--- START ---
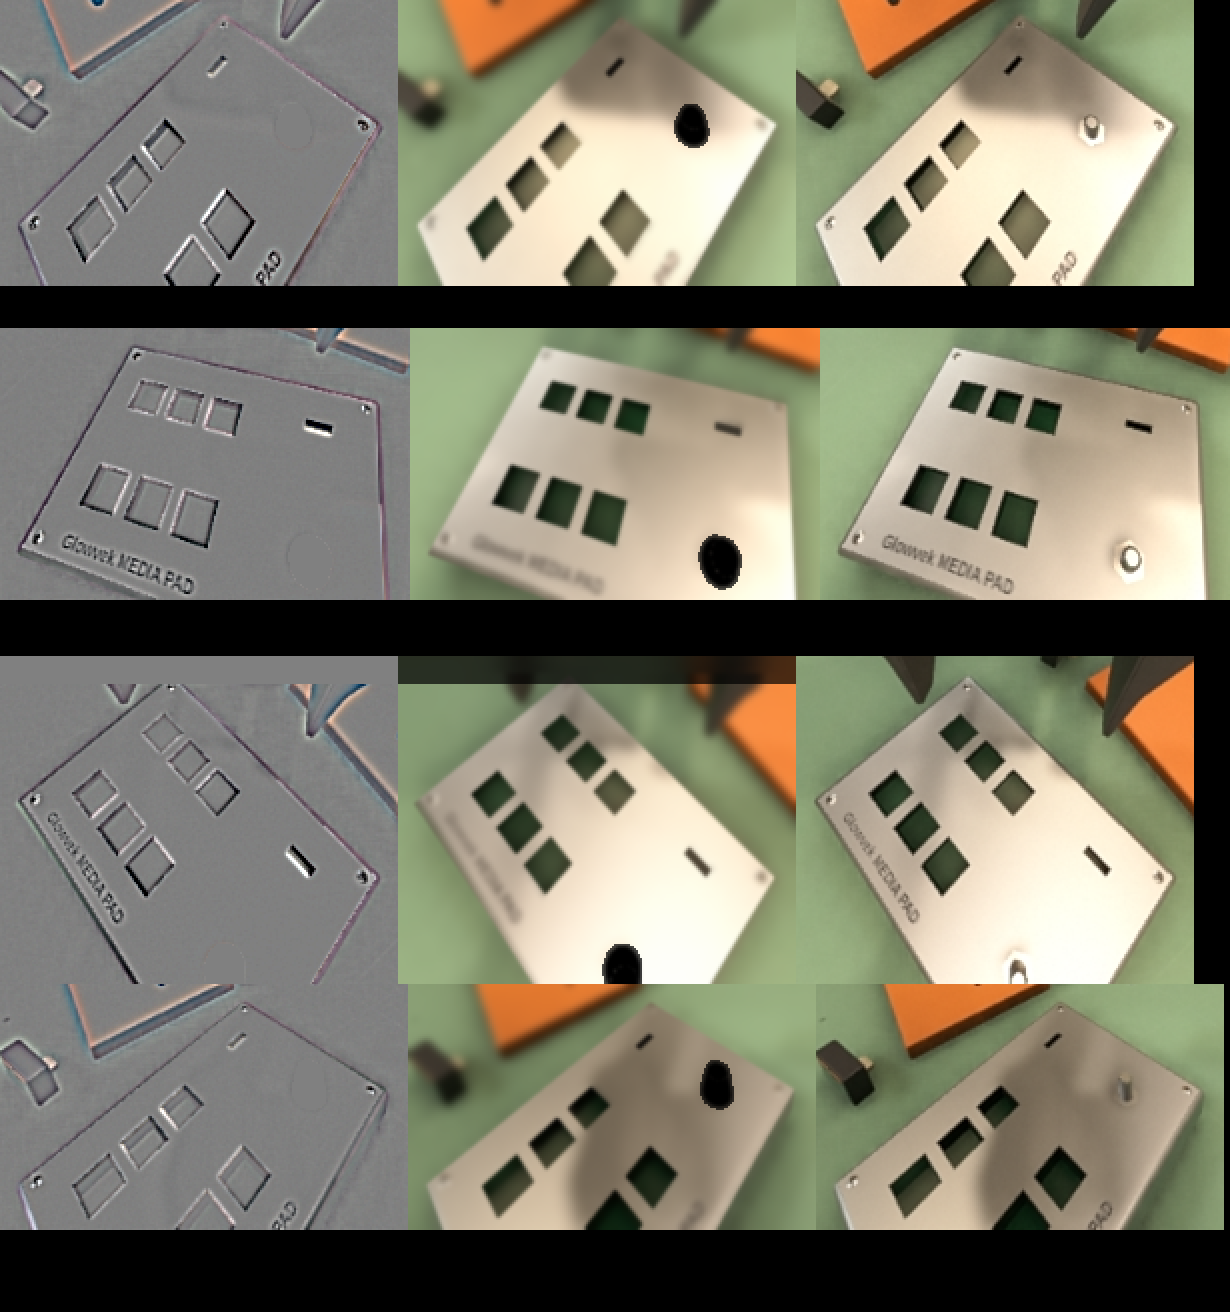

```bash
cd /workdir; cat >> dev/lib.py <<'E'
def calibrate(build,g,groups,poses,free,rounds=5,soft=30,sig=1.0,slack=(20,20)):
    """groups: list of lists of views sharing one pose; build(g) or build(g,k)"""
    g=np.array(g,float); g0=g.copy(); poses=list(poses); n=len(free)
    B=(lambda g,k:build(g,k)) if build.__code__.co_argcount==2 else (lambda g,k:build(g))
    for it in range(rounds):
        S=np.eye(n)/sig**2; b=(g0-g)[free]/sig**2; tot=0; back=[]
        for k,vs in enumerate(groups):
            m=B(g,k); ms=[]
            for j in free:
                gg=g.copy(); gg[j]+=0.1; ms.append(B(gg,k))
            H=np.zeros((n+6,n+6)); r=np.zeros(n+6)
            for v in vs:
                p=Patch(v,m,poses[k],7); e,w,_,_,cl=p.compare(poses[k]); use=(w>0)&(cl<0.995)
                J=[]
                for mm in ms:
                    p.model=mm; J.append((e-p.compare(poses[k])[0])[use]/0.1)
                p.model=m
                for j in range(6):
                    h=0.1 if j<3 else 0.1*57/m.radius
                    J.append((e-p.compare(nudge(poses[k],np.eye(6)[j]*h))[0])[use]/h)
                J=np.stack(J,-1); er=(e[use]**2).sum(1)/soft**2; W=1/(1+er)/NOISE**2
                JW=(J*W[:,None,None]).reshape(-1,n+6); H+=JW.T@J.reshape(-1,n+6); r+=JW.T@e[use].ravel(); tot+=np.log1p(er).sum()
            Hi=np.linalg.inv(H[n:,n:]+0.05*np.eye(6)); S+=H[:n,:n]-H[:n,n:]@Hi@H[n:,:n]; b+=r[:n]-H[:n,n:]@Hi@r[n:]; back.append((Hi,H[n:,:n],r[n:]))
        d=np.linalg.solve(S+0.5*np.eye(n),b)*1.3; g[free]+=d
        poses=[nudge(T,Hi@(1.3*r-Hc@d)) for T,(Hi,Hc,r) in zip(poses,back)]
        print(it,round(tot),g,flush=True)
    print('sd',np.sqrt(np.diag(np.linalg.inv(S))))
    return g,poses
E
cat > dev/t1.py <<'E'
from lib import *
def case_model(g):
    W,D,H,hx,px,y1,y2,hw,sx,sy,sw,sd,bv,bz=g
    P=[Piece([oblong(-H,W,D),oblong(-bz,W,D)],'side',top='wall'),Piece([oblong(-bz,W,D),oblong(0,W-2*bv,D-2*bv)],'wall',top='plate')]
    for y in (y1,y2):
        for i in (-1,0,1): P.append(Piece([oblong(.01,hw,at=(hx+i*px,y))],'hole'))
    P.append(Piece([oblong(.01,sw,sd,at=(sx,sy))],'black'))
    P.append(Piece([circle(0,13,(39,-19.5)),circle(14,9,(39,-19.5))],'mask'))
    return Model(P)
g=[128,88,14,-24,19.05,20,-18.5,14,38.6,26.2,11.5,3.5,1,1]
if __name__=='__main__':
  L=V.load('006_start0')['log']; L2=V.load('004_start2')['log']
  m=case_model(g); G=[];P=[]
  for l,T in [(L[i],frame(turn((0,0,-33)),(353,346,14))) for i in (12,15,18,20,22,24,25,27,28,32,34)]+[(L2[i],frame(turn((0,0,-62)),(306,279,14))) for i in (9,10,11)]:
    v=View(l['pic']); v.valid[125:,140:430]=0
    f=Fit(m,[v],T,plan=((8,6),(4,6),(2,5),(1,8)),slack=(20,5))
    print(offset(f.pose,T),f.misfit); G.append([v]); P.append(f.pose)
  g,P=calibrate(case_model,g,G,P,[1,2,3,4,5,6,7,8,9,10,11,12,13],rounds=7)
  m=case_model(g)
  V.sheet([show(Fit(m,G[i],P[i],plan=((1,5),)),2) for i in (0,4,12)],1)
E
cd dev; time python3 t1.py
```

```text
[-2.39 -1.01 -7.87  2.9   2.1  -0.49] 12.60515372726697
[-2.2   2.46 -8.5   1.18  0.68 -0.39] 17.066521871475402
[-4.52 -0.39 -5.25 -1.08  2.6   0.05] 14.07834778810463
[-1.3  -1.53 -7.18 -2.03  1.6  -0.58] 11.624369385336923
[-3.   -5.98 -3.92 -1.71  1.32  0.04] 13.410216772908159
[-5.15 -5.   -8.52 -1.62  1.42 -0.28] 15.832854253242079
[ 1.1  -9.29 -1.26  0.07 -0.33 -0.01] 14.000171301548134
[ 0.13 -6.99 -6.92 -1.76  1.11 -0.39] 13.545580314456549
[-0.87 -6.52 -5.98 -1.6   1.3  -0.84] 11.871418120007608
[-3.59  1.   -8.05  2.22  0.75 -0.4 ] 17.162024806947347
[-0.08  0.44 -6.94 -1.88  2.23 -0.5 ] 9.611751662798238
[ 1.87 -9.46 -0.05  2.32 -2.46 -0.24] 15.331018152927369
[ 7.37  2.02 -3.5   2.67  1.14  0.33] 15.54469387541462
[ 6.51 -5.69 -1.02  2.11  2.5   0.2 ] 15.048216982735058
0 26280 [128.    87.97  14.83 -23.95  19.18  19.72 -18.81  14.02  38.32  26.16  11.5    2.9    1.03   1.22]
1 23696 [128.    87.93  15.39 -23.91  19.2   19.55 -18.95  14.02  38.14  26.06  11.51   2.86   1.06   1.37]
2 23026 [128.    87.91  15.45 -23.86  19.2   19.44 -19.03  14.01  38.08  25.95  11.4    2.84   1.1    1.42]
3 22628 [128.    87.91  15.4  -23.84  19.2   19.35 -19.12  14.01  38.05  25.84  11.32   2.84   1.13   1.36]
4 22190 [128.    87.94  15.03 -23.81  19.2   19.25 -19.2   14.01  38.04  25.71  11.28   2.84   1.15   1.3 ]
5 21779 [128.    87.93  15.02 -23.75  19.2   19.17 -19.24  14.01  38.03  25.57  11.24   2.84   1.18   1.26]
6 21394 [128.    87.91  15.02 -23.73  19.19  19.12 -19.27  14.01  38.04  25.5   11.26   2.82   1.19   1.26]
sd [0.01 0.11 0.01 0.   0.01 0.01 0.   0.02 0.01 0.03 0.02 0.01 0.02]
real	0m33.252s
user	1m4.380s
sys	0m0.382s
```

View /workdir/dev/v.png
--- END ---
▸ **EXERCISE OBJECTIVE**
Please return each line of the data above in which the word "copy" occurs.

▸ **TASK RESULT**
    g=np.array(g,float); g0=g.copy(); poses=list(poses); n=len(free)
                gg=g.copy(); gg[j]+=0.1; ms.append(B(gg,k))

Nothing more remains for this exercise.